This panel investigates the role of sport for both reflecting and constructing, doing and undoing political debates in Catalonia, Spain, and beyond. It explores the mutual nourishment of sporting desires and political desires through symbols, discourses, embodiments, rituals, or representations.

Long Abstract:

As host to the 1992 Olympic Games and home to a globally renown football culture, Barcelona is one of the sport capitals of the world. It is also the capital of Catalonia, where questions of national identity, sovereignty, regional autonomy, secession, and state-region relations have been intensively debated in the realm of culture and sport. This panel welcomes proposals that investigate the role of sport for both reflecting and constructing, doing and undoing political debates in Catalonia, Spain, and beyond. The panel aims to explore the mutual nourishment of and transformations between sporting desires and political desires manifested through symbols, discourses, embodiments, rituals, or representations. It will bring together the multi-disciplinary perspectives of sport studies with the broader concerns of anthropology. Among those broader concerns, one that has preoccupied some of the most seminal thinkers is the question of how the political emerges—in this case, through sport.

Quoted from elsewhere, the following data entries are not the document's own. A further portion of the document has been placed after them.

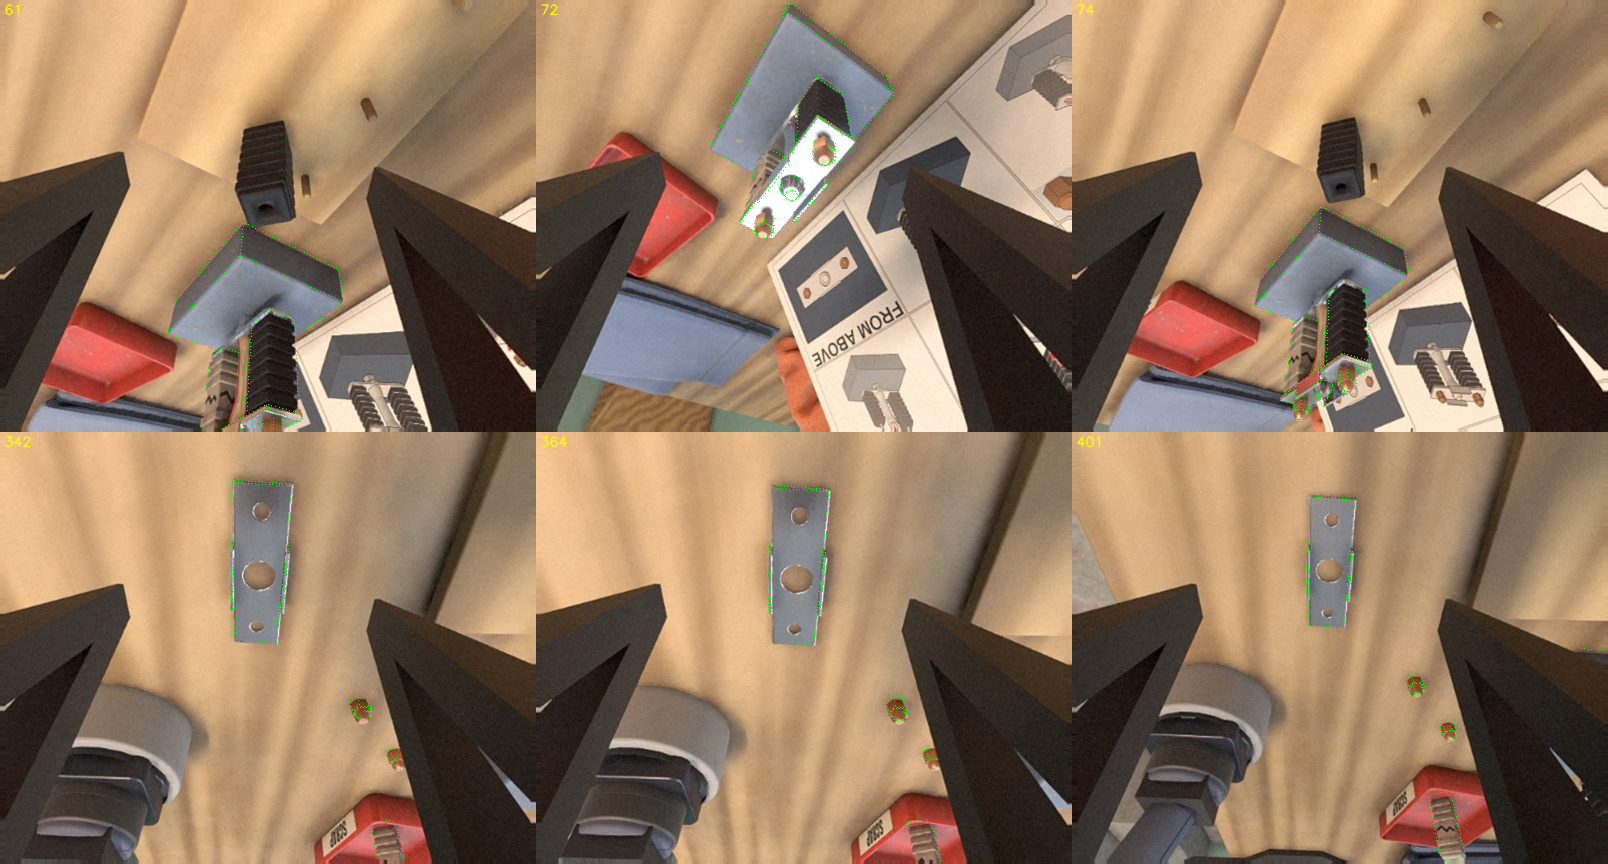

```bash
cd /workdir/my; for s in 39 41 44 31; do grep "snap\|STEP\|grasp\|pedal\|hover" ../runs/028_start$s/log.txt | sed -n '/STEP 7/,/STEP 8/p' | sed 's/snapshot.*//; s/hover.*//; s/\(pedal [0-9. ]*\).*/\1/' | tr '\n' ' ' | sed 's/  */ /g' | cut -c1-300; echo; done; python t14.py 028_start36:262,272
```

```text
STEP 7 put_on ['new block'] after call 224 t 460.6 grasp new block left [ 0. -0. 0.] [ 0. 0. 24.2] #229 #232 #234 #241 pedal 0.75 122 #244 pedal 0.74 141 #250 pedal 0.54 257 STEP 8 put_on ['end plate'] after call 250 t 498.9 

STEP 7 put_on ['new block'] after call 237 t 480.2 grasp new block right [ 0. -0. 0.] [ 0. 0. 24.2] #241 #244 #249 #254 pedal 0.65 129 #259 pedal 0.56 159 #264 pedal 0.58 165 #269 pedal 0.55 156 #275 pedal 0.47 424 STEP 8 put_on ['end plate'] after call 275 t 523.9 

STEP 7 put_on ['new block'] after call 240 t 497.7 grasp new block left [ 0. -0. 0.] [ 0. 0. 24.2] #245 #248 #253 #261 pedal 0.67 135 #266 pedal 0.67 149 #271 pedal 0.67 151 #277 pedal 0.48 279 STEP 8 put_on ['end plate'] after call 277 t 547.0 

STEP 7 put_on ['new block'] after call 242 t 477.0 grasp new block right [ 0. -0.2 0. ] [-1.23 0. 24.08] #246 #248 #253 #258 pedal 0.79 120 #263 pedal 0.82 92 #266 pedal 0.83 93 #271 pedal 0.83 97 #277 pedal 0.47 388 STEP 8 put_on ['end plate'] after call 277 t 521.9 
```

How does sport become a contested political terrain of difference, hegemony, or antagonism? How does the moving body become politicized, and ideology become embodied? How do social and political movements and protests draw social base, image and vocabulary from sporting cultures and fandoms? For anthropologists, this panel may demonstrate the centrality of sport as a site from which to observe the world; for sport studies scholars, it may demonstrate the centrality of ethnography and anthropological theory to those observations.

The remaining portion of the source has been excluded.